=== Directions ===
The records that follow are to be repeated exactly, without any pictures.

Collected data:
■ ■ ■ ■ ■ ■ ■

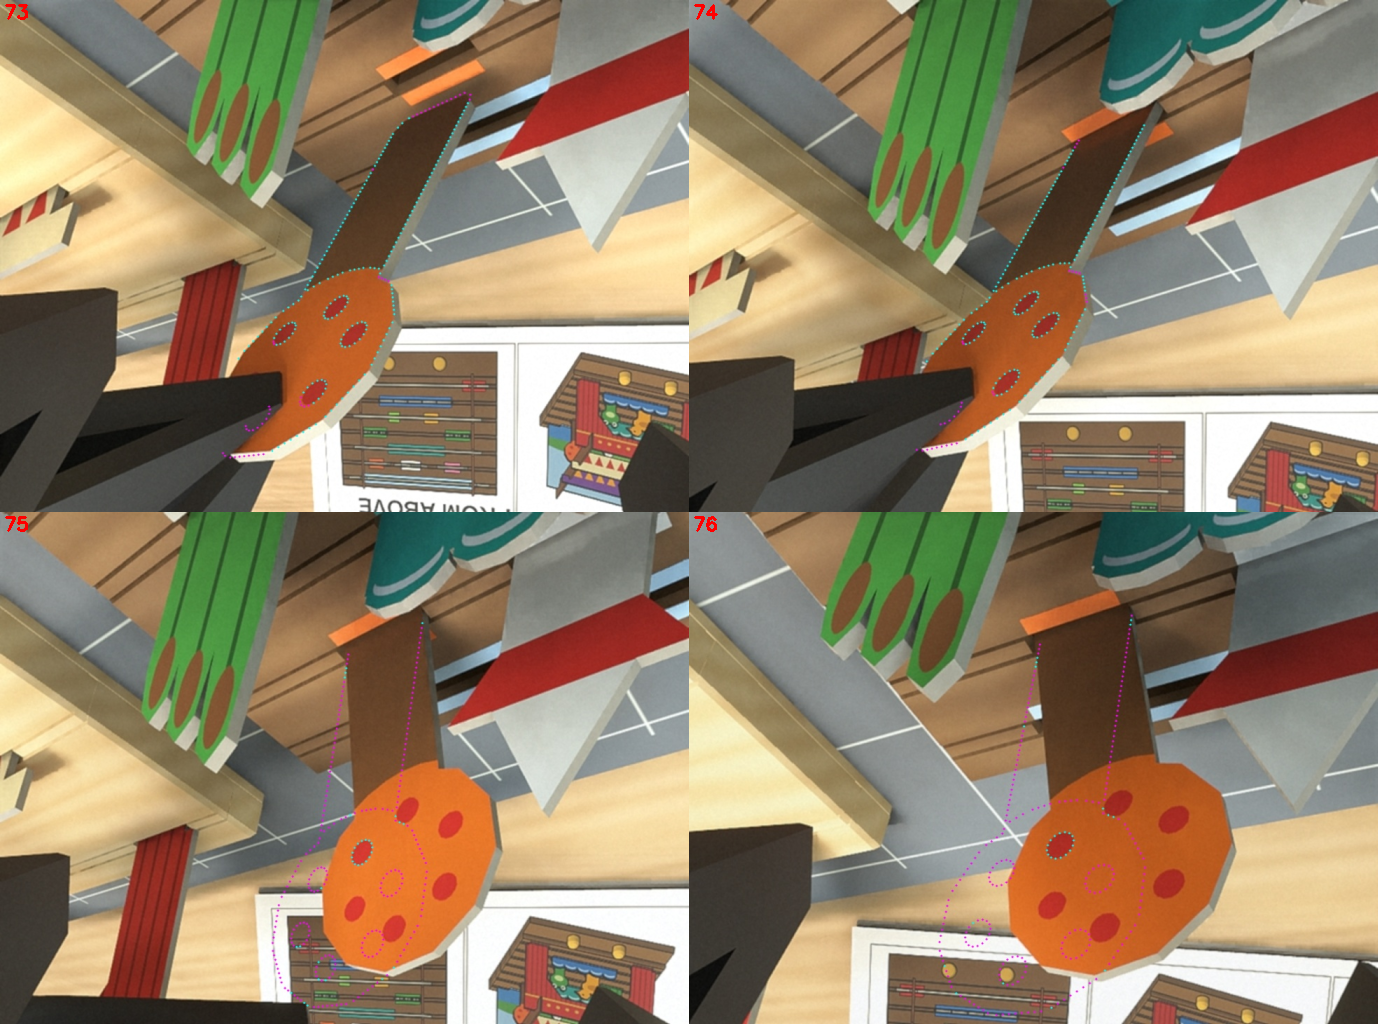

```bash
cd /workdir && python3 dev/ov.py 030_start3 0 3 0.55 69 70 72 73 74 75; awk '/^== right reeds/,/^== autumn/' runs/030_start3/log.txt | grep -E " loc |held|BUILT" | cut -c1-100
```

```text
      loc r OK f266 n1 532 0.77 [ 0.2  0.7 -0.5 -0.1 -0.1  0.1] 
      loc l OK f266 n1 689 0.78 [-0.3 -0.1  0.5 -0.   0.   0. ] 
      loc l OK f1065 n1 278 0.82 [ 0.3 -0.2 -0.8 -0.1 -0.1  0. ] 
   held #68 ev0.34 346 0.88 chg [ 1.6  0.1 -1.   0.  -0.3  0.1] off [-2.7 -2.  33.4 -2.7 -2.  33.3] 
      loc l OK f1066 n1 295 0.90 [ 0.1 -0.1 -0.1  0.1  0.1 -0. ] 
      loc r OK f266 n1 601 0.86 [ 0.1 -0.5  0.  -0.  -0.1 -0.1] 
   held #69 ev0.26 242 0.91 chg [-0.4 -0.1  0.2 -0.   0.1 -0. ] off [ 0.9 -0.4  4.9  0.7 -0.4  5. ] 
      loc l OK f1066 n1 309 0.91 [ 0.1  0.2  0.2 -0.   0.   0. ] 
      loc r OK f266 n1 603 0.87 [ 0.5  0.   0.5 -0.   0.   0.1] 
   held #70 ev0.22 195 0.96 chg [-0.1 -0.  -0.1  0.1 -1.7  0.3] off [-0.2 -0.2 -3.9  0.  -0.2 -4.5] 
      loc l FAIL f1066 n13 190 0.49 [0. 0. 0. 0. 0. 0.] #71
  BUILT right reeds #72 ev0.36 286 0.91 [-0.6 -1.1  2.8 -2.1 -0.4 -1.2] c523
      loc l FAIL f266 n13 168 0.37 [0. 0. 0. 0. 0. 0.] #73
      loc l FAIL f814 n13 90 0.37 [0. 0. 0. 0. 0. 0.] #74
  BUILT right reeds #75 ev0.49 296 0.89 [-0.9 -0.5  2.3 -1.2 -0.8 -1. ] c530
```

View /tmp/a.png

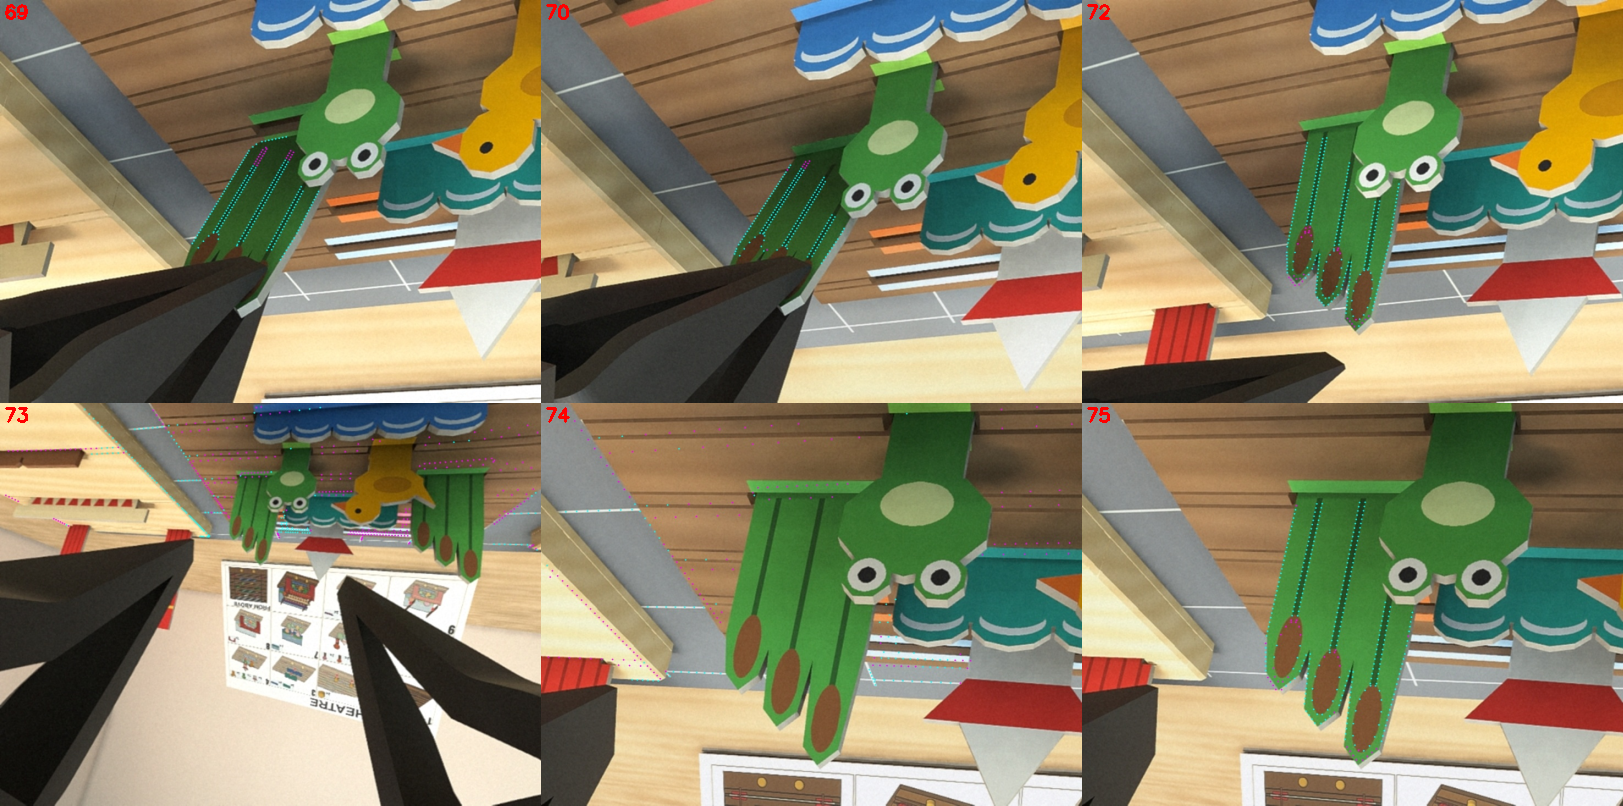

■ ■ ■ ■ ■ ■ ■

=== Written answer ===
```bash
cd /workdir && python3 dev/ov.py 030_start3 0 3 0.55 69 70 72 73 74 75; awk '/^== right reeds/,/^== autumn/' runs/030_start3/log.txt | grep -E " loc |held|BUILT" | cut -c1-100
```

```text
      loc r OK f266 n1 532 0.77 [ 0.2  0.7 -0.5 -0.1 -0.1  0.1] 
      loc l OK f266 n1 689 0.78 [-0.3 -0.1  0.5 -0.   0.   0. ] 
      loc l OK f1065 n1 278 0.82 [ 0.3 -0.2 -0.8 -0.1 -0.1  0. ] 
   held #68 ev0.34 346 0.88 chg [ 1.6  0.1 -1.   0.  -0.3  0.1] off [-2.7 -2.  33.4 -2.7 -2.  33.3] 
      loc l OK f1066 n1 295 0.90 [ 0.1 -0.1 -0.1  0.1  0.1 -0. ] 
      loc r OK f266 n1 601 0.86 [ 0.1 -0.5  0.  -0.  -0.1 -0.1] 
   held #69 ev0.26 242 0.91 chg [-0.4 -0.1  0.2 -0.   0.1 -0. ] off [ 0.9 -0.4  4.9  0.7 -0.4  5. ] 
      loc l OK f1066 n1 309 0.91 [ 0.1  0.2  0.2 -0.   0.   0. ] 
      loc r OK f266 n1 603 0.87 [ 0.5  0.   0.5 -0.   0.   0.1] 
   held #70 ev0.22 195 0.96 chg [-0.1 -0.  -0.1  0.1 -1.7  0.3] off [-0.2 -0.2 -3.9  0.  -0.2 -4.5] 
      loc l FAIL f1066 n13 190 0.49 [0. 0. 0. 0. 0. 0.] #71
  BUILT right reeds #72 ev0.36 286 0.91 [-0.6 -1.1  2.8 -2.1 -0.4 -1.2] c523
      loc l FAIL f266 n13 168 0.37 [0. 0. 0. 0. 0. 0.] #73
      loc l FAIL f814 n13 90 0.37 [0. 0. 0. 0. 0. 0.] #74
  BUILT right reeds #75 ev0.49 296 0.89 [-0.9 -0.5  2.3 -1.2 -0.8 -1. ] c530
```

View /tmp/a.png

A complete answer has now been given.